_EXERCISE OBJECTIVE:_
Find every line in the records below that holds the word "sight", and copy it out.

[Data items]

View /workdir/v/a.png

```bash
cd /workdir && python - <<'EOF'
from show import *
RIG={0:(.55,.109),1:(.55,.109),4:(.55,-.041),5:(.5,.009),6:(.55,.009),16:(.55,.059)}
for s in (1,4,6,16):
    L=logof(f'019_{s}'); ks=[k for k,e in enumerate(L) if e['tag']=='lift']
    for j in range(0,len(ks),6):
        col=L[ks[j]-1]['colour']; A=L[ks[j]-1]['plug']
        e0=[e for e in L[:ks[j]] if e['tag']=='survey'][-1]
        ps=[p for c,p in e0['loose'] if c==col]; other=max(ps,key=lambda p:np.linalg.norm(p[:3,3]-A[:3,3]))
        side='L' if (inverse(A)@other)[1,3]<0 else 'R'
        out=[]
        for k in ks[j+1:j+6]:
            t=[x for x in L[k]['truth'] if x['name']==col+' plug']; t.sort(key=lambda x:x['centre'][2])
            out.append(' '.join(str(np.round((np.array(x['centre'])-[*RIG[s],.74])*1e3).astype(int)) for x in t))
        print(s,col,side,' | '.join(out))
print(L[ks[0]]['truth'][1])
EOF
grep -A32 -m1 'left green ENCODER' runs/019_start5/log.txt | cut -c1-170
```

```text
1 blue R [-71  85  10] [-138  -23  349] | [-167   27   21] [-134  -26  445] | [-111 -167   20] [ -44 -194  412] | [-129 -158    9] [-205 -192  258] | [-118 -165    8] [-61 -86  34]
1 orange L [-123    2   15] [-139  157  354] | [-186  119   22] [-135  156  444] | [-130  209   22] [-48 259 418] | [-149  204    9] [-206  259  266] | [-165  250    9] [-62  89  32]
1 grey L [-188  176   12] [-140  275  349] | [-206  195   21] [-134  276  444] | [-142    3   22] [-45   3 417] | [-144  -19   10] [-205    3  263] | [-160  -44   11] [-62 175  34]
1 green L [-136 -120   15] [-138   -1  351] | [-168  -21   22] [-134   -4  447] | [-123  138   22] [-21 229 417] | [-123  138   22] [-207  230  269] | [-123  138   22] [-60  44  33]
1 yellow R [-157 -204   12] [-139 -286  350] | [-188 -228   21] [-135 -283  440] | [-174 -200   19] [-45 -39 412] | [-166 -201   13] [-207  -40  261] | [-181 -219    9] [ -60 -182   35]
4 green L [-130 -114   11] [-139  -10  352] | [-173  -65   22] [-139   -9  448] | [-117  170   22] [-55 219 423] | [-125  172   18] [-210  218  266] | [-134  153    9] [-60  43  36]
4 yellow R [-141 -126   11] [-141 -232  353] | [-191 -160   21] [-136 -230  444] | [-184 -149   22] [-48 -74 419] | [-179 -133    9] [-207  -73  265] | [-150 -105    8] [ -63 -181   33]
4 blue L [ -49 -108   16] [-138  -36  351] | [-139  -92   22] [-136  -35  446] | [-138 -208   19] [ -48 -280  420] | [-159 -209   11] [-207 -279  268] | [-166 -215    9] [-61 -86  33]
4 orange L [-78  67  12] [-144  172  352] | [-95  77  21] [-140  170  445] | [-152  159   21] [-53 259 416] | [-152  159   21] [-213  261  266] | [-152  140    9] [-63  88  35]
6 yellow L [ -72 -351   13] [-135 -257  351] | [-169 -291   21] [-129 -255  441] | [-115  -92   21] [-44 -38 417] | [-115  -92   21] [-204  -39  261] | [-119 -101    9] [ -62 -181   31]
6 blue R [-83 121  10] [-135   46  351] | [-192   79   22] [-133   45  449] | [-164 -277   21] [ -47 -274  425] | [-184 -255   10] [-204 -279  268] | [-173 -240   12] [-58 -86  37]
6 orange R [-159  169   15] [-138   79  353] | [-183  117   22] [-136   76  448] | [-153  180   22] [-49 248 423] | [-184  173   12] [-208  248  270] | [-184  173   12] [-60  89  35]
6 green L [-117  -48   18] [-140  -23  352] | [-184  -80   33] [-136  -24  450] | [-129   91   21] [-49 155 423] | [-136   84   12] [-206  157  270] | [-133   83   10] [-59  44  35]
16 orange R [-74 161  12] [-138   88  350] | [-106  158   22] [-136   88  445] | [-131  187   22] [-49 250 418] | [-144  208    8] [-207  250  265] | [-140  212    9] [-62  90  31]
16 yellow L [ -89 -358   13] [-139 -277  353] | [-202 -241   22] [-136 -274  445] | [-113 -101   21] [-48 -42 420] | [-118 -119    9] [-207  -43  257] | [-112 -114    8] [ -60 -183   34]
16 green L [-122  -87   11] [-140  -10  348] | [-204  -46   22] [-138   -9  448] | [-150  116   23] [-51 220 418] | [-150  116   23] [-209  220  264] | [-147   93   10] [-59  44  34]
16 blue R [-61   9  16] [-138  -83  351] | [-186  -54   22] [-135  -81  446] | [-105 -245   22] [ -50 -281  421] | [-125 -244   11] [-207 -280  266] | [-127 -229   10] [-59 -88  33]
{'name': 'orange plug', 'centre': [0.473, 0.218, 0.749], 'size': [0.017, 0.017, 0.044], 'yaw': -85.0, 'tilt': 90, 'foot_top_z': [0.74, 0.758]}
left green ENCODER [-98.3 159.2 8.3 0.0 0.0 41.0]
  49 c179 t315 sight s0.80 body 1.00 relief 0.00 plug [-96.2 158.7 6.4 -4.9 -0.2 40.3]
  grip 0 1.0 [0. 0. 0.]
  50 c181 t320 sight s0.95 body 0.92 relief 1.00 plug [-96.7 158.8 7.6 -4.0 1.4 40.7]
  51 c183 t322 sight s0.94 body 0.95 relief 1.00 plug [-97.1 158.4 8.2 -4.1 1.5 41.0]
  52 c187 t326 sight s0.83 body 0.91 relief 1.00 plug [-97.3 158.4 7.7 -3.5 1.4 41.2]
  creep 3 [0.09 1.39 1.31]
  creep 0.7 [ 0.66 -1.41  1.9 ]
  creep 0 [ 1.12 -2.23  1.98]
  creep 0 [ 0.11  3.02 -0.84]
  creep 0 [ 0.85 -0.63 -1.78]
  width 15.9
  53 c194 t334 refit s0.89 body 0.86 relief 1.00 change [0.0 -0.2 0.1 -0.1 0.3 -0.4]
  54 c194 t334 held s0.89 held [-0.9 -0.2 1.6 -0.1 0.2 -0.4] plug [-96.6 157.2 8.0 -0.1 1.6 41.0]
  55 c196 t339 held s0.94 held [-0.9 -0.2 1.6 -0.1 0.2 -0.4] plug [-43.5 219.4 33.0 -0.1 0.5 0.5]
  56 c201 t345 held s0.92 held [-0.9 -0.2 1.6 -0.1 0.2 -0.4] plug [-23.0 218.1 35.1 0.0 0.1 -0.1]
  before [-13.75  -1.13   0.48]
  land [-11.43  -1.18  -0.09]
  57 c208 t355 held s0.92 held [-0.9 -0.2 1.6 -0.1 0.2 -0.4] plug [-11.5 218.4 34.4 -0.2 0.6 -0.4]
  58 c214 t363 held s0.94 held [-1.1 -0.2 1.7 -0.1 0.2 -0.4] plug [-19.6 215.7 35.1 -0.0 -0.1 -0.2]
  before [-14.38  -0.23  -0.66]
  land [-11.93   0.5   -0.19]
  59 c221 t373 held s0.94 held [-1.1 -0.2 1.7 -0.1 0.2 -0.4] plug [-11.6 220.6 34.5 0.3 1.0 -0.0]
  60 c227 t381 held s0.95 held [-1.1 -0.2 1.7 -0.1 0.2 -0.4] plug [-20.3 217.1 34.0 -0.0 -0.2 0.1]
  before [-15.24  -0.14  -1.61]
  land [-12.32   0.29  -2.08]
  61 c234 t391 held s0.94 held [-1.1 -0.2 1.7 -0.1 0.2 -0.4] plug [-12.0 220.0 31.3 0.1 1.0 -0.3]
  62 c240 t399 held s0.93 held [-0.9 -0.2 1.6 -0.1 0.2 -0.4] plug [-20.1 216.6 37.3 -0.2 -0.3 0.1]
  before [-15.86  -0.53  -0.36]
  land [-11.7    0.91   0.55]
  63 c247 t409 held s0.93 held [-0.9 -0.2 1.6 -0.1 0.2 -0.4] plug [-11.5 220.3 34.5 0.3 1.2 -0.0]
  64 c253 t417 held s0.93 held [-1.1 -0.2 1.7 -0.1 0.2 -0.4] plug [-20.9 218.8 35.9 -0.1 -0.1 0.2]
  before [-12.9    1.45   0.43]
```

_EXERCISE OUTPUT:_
  49 c179 t315 sight s0.80 body 1.00 relief 0.00 plug [-96.2 158.7 6.4 -4.9 -0.2 40.3]
  50 c181 t320 sight s0.95 body 0.92 relief 1.00 plug [-96.7 158.8 7.6 -4.0 1.4 40.7]
  51 c183 t322 sight s0.94 body 0.95 relief 1.00 plug [-97.1 158.4 8.2 -4.1 1.5 41.0]
  52 c187 t326 sight s0.83 body 0.91 relief 1.00 plug [-97.3 158.4 7.7 -3.5 1.4 41.2]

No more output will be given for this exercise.